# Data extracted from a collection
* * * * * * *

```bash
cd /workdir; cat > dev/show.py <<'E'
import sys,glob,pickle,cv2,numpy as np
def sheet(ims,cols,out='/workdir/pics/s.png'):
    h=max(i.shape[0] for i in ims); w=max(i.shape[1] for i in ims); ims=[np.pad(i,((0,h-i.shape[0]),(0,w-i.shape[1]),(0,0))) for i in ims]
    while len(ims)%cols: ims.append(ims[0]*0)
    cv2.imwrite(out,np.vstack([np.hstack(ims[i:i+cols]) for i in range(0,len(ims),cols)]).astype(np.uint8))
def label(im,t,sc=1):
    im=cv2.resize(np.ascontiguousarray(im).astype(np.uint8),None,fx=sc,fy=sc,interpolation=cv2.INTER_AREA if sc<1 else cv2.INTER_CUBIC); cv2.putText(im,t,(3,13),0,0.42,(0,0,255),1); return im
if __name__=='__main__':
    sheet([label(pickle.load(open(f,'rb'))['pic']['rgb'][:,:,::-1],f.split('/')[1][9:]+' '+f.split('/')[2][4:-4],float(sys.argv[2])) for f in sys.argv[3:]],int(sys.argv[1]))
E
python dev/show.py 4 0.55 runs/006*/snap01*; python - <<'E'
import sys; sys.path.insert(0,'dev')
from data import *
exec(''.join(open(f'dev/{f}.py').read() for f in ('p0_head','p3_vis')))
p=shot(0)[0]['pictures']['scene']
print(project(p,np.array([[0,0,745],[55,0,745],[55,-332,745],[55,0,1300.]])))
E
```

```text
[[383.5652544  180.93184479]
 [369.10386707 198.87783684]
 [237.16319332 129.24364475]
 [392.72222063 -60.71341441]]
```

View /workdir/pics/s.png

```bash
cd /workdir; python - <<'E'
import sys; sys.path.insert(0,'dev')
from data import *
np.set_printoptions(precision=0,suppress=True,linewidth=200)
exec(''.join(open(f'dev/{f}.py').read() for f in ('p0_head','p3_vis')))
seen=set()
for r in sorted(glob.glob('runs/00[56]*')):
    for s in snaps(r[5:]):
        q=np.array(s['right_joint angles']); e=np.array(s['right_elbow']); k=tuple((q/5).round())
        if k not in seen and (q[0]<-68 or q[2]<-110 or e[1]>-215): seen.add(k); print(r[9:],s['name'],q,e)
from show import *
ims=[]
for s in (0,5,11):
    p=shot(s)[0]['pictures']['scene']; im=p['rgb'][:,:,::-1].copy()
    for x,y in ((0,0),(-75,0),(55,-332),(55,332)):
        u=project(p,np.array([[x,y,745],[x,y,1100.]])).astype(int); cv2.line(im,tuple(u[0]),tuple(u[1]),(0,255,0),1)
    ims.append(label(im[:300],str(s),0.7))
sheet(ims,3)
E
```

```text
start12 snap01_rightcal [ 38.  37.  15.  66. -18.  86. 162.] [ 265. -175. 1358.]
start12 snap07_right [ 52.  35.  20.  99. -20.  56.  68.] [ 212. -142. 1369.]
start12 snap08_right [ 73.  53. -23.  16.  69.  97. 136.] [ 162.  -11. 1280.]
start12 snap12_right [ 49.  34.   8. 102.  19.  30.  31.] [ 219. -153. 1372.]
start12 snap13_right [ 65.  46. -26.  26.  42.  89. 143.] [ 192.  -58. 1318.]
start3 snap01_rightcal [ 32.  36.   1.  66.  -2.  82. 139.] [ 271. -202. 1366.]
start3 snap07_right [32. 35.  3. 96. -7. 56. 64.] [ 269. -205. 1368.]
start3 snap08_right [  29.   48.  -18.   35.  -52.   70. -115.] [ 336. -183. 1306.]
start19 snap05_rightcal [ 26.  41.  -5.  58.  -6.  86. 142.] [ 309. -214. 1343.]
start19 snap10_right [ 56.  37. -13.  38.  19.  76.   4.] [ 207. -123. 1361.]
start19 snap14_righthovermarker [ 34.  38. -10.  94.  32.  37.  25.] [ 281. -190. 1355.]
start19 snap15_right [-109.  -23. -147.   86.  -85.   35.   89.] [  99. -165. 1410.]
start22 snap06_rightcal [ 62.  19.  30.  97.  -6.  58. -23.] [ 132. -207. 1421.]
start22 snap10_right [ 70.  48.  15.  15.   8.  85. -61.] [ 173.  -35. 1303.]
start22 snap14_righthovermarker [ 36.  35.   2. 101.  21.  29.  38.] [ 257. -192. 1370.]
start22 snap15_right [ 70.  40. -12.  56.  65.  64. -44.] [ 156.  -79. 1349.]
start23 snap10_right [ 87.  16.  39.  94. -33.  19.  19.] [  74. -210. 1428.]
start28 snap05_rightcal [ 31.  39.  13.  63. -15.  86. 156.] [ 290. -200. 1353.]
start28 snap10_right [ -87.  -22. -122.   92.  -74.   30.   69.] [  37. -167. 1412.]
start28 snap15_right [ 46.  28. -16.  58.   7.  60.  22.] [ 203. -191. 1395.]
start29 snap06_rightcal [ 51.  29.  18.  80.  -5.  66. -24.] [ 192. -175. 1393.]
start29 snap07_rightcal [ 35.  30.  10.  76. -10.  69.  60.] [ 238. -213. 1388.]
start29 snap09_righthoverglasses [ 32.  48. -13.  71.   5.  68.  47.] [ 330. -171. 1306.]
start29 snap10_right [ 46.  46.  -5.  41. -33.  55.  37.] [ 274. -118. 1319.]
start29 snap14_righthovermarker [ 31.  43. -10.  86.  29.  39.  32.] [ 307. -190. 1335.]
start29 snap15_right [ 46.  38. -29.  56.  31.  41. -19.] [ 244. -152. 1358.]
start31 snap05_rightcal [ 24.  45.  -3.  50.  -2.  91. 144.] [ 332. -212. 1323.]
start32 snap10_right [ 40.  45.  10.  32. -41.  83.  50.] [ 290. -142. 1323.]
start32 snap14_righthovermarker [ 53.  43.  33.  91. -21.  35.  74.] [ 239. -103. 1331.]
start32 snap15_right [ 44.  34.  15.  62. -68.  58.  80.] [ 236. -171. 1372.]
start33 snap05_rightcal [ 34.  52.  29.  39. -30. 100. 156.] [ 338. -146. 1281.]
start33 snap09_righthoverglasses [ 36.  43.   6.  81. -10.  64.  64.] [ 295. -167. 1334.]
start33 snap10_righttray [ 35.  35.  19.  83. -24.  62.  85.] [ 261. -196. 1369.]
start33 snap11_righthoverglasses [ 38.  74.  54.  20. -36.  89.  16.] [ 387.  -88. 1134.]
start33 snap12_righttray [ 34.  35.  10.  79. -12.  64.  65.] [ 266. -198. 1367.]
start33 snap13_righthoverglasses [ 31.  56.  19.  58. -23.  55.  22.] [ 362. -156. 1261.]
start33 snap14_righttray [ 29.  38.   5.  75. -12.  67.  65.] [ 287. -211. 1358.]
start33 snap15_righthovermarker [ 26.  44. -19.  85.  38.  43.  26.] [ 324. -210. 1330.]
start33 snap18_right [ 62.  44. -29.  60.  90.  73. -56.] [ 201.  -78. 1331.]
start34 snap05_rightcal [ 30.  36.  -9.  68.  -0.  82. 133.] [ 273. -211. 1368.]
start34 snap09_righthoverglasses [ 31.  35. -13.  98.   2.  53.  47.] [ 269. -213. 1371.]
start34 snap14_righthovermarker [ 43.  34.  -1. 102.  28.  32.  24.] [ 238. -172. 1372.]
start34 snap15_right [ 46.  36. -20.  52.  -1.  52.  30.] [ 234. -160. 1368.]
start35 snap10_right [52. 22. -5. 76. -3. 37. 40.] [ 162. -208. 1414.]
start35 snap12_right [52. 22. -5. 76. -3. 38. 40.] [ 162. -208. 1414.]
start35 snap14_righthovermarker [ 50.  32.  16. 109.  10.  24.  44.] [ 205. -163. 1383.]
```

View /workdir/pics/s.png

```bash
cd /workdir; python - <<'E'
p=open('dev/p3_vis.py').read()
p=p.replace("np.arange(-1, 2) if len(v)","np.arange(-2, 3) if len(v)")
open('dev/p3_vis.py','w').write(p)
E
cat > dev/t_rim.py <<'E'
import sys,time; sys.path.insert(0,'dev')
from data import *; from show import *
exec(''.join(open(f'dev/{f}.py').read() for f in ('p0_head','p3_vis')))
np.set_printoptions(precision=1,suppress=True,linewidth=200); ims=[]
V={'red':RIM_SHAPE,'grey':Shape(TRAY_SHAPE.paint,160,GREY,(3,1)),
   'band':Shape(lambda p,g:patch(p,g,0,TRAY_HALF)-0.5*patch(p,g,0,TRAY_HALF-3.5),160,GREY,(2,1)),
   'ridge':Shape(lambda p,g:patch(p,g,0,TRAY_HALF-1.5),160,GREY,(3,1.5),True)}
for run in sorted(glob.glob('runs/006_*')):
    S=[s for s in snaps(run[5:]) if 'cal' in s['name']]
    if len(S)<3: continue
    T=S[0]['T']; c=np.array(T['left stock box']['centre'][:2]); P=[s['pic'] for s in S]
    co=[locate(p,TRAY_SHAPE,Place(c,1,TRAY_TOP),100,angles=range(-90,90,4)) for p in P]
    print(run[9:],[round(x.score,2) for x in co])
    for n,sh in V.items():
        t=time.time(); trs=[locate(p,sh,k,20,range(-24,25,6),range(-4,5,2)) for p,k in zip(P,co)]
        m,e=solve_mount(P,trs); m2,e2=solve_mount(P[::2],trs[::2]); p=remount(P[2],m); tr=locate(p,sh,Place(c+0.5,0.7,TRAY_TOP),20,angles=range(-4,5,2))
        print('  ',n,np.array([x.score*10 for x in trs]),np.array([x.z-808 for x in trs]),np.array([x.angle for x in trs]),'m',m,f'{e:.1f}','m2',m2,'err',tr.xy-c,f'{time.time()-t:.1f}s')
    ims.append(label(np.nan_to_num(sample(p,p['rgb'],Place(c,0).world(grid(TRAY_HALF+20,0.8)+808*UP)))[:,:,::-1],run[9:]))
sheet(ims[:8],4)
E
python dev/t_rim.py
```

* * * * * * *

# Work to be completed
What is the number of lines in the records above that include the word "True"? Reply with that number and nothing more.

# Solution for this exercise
3